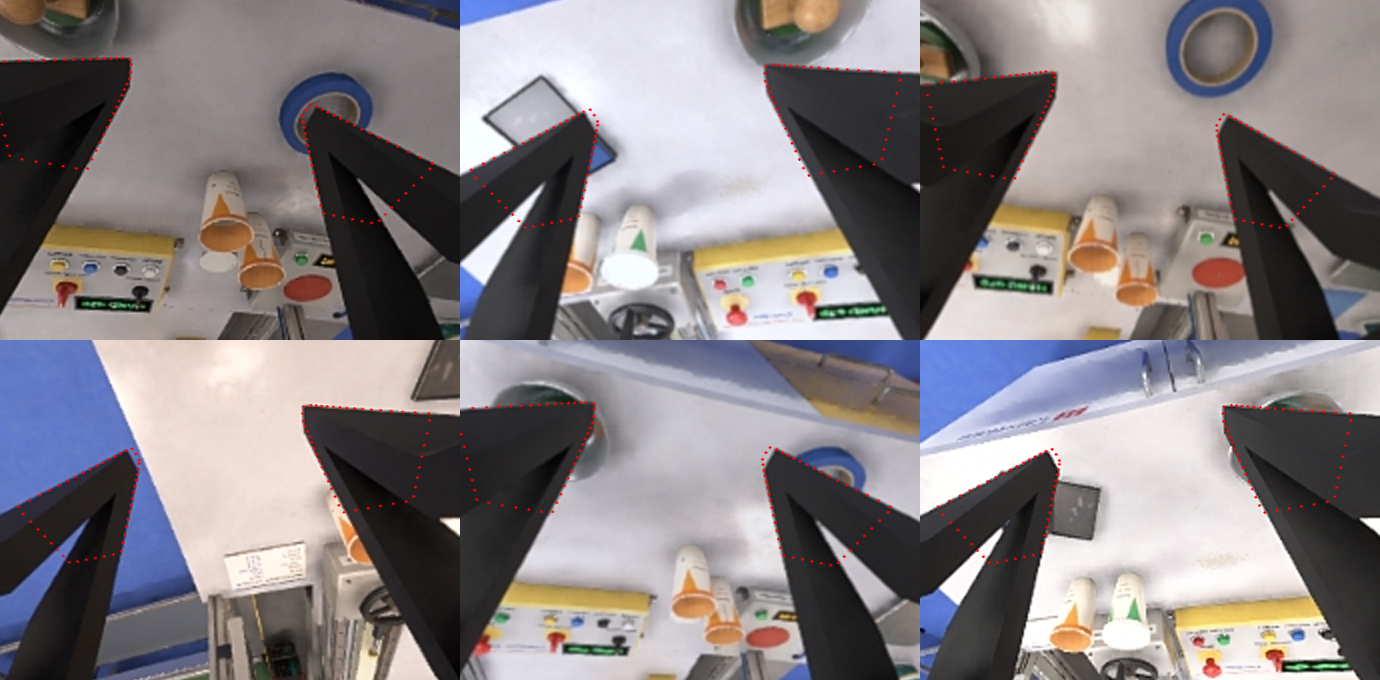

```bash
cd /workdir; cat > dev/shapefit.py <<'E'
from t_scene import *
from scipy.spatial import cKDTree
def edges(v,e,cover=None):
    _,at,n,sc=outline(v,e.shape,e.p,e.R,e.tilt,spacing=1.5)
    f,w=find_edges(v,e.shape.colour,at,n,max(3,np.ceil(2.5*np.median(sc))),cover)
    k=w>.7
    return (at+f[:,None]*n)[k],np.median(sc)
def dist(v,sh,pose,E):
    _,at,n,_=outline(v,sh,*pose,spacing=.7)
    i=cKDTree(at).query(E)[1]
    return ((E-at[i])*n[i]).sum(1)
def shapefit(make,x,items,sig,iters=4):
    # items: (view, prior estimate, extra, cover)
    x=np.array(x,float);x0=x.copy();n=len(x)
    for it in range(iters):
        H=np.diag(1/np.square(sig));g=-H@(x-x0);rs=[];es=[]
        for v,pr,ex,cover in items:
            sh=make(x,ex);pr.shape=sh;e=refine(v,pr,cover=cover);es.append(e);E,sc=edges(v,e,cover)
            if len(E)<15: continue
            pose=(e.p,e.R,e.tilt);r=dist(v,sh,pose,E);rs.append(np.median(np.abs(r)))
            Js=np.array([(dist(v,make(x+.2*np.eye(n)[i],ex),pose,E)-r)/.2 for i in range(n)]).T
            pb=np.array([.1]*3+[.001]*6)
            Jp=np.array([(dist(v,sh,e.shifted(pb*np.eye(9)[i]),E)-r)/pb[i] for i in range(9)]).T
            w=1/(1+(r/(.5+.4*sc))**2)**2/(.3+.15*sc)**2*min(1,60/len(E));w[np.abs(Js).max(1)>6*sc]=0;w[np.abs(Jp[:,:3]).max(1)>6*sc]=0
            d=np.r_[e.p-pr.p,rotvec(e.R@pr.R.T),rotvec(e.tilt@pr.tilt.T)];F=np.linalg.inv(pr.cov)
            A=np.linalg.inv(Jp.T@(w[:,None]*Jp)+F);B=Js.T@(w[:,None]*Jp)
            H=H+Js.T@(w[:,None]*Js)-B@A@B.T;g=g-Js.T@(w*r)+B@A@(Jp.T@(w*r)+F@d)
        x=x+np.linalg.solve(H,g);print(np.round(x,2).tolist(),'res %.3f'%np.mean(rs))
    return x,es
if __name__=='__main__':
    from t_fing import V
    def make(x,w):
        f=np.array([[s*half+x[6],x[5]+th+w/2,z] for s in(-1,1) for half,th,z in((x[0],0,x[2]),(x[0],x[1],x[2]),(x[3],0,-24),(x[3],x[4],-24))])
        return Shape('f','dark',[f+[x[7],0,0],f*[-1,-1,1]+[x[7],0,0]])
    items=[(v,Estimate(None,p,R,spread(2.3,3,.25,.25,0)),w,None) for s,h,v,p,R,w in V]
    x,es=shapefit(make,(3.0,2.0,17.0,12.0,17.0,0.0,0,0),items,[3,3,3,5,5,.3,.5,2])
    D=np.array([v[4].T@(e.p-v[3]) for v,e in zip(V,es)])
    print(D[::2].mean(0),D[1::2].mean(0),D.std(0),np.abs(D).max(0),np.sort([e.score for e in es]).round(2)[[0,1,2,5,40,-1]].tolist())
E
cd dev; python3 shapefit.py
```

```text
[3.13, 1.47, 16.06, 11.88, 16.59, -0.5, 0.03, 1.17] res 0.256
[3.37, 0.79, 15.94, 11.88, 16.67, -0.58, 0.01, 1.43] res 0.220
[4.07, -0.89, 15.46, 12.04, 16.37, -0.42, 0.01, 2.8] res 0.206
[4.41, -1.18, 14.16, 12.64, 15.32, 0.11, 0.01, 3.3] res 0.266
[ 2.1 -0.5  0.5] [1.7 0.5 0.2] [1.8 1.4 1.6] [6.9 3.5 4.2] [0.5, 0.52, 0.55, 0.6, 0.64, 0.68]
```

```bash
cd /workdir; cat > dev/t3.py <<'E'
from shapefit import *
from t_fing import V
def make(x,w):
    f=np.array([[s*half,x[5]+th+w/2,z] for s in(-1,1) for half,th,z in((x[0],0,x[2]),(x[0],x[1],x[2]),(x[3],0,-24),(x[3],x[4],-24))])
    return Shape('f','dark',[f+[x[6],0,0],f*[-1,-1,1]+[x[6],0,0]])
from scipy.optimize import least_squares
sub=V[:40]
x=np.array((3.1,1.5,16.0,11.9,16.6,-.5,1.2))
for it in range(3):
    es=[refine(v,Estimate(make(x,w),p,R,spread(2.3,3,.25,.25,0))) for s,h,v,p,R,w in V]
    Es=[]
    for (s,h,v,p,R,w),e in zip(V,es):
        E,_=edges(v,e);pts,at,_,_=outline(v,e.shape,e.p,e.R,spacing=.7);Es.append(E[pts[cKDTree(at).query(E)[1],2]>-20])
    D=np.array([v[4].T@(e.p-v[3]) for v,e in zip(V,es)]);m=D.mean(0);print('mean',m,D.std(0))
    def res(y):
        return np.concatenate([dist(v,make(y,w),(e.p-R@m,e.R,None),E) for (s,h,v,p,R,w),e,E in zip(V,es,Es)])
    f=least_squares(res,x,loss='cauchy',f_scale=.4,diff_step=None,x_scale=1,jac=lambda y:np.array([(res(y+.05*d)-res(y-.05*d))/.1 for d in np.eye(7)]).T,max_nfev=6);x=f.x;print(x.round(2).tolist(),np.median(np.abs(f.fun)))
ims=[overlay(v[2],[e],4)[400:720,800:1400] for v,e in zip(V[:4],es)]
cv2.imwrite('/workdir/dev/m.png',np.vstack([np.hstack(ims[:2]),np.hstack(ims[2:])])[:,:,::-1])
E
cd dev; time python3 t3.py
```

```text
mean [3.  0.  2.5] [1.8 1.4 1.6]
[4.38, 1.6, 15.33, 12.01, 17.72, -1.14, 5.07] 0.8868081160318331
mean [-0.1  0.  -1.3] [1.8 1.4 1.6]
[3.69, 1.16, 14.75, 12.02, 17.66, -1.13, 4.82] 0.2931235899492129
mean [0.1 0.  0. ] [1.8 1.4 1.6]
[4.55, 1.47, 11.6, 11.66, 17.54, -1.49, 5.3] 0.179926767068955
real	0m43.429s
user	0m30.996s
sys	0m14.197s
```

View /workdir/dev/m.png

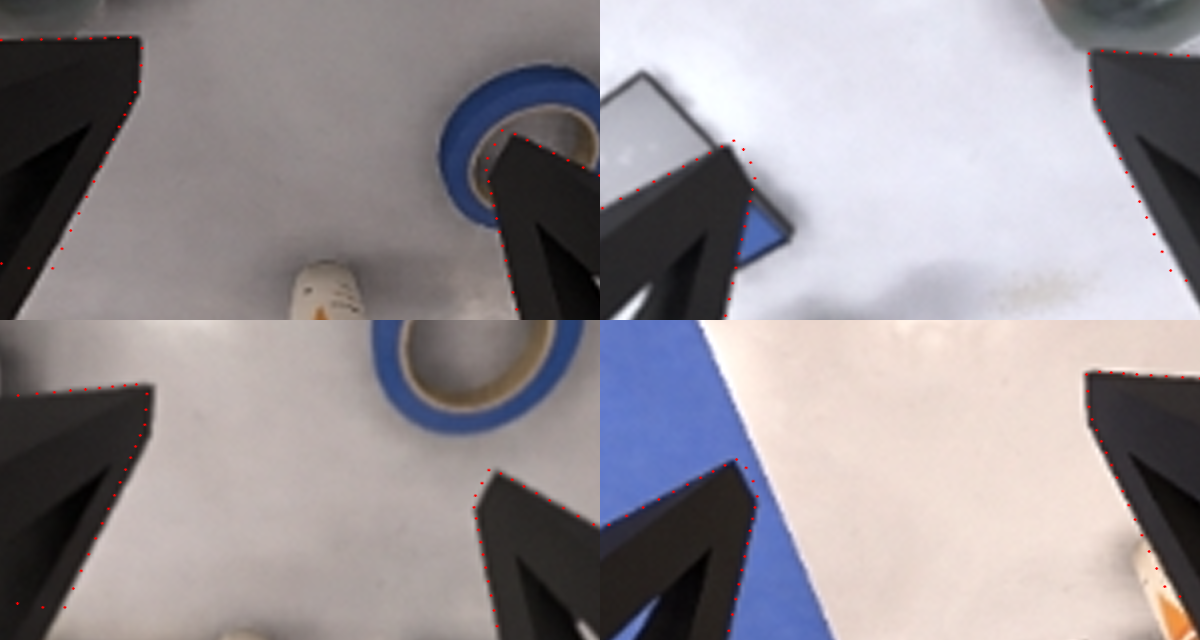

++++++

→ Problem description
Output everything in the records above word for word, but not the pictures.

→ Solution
```bash
cd /workdir; cat > dev/shapefit.py <<'E'
from t_scene import *
from scipy.spatial import cKDTree
def edges(v,e,cover=None):
    _,at,n,sc=outline(v,e.shape,e.p,e.R,e.tilt,spacing=1.5)
    f,w=find_edges(v,e.shape.colour,at,n,max(3,np.ceil(2.5*np.median(sc))),cover)
    k=w>.7
    return (at+f[:,None]*n)[k],np.median(sc)
def dist(v,sh,pose,E):
    _,at,n,_=outline(v,sh,*pose,spacing=.7)
    i=cKDTree(at).query(E)[1]
    return ((E-at[i])*n[i]).sum(1)
def shapefit(make,x,items,sig,iters=4):
    # items: (view, prior estimate, extra, cover)
    x=np.array(x,float);x0=x.copy();n=len(x)
    for it in range(iters):
        H=np.diag(1/np.square(sig));g=-H@(x-x0);rs=[];es=[]
        for v,pr,ex,cover in items:
            sh=make(x,ex);pr.shape=sh;e=refine(v,pr,cover=cover);es.append(e);E,sc=edges(v,e,cover)
            if len(E)<15: continue
            pose=(e.p,e.R,e.tilt);r=dist(v,sh,pose,E);rs.append(np.median(np.abs(r)))
            Js=np.array([(dist(v,make(x+.2*np.eye(n)[i],ex),pose,E)-r)/.2 for i in range(n)]).T
            pb=np.array([.1]*3+[.001]*6)
            Jp=np.array([(dist(v,sh,e.shifted(pb*np.eye(9)[i]),E)-r)/pb[i] for i in range(9)]).T
            w=1/(1+(r/(.5+.4*sc))**2)**2/(.3+.15*sc)**2*min(1,60/len(E));w[np.abs(Js).max(1)>6*sc]=0;w[np.abs(Jp[:,:3]).max(1)>6*sc]=0
            d=np.r_[e.p-pr.p,rotvec(e.R@pr.R.T),rotvec(e.tilt@pr.tilt.T)];F=np.linalg.inv(pr.cov)
            A=np.linalg.inv(Jp.T@(w[:,None]*Jp)+F);B=Js.T@(w[:,None]*Jp)
            H=H+Js.T@(w[:,None]*Js)-B@A@B.T;g=g-Js.T@(w*r)+B@A@(Jp.T@(w*r)+F@d)
        x=x+np.linalg.solve(H,g);print(np.round(x,2).tolist(),'res %.3f'%np.mean(rs))
    return x,es
if __name__=='__main__':
    from t_fing import V
    def make(x,w):
        f=np.array([[s*half+x[6],x[5]+th+w/2,z] for s in(-1,1) for half,th,z in((x[0],0,x[2]),(x[0],x[1],x[2]),(x[3],0,-24),(x[3],x[4],-24))])
        return Shape('f','dark',[f+[x[7],0,0],f*[-1,-1,1]+[x[7],0,0]])
    items=[(v,Estimate(None,p,R,spread(2.3,3,.25,.25,0)),w,None) for s,h,v,p,R,w in V]
    x,es=shapefit(make,(3.0,2.0,17.0,12.0,17.0,0.0,0,0),items,[3,3,3,5,5,.3,.5,2])
    D=np.array([v[4].T@(e.p-v[3]) for v,e in zip(V,es)])
    print(D[::2].mean(0),D[1::2].mean(0),D.std(0),np.abs(D).max(0),np.sort([e.score for e in es]).round(2)[[0,1,2,5,40,-1]].tolist())
E
cd dev; python3 shapefit.py
```

```text
[3.13, 1.47, 16.06, 11.88, 16.59, -0.5, 0.03, 1.17] res 0.256
[3.37, 0.79, 15.94, 11.88, 16.67, -0.58, 0.01, 1.43] res 0.220
[4.07, -0.89, 15.46, 12.04, 16.37, -0.42, 0.01, 2.8] res 0.206
[4.41, -1.18, 14.16, 12.64, 15.32, 0.11, 0.01, 3.3] res 0.266
[ 2.1 -0.5  0.5] [1.7 0.5 0.2] [1.8 1.4 1.6] [6.9 3.5 4.2] [0.5, 0.52, 0.55, 0.6, 0.64, 0.68]
```

```bash
cd /workdir; cat > dev/t3.py <<'E'
from shapefit import *
from t_fing import V
def make(x,w):
    f=np.array([[s*half,x[5]+th+w/2,z] for s in(-1,1) for half,th,z in((x[0],0,x[2]),(x[0],x[1],x[2]),(x[3],0,-24),(x[3],x[4],-24))])
    return Shape('f','dark',[f+[x[6],0,0],f*[-1,-1,1]+[x[6],0,0]])
from scipy.optimize import least_squares
sub=V[:40]
x=np.array((3.1,1.5,16.0,11.9,16.6,-.5,1.2))
for it in range(3):
    es=[refine(v,Estimate(make(x,w),p,R,spread(2.3,3,.25,.25,0))) for s,h,v,p,R,w in V]
    Es=[]
    for (s,h,v,p,R,w),e in zip(V,es):
        E,_=edges(v,e);pts,at,_,_=outline(v,e.shape,e.p,e.R,spacing=.7);Es.append(E[pts[cKDTree(at).query(E)[1],2]>-20])
    D=np.array([v[4].T@(e.p-v[3]) for v,e in zip(V,es)]);m=D.mean(0);print('mean',m,D.std(0))
    def res(y):
        return np.concatenate([dist(v,make(y,w),(e.p-R@m,e.R,None),E) for (s,h,v,p,R,w),e,E in zip(V,es,Es)])
    f=least_squares(res,x,loss='cauchy',f_scale=.4,diff_step=None,x_scale=1,jac=lambda y:np.array([(res(y+.05*d)-res(y-.05*d))/.1 for d in np.eye(7)]).T,max_nfev=6);x=f.x;print(x.round(2).tolist(),np.median(np.abs(f.fun)))
ims=[overlay(v[2],[e],4)[400:720,800:1400] for v,e in zip(V[:4],es)]
cv2.imwrite('/workdir/dev/m.png',np.vstack([np.hstack(ims[:2]),np.hstack(ims[2:])])[:,:,::-1])
E
cd dev; time python3 t3.py
```

```text
mean [3.  0.  2.5] [1.8 1.4 1.6]
[4.38, 1.6, 15.33, 12.01, 17.72, -1.14, 5.07] 0.8868081160318331
mean [-0.1  0.  -1.3] [1.8 1.4 1.6]
[3.69, 1.16, 14.75, 12.02, 17.66, -1.13, 4.82] 0.2931235899492129
mean [0.1 0.  0. ] [1.8 1.4 1.6]
[4.55, 1.47, 11.6, 11.66, 17.54, -1.49, 5.3] 0.179926767068955
real	0m43.429s
user	0m30.996s
sys	0m14.197s
```

View /workdir/dev/m.png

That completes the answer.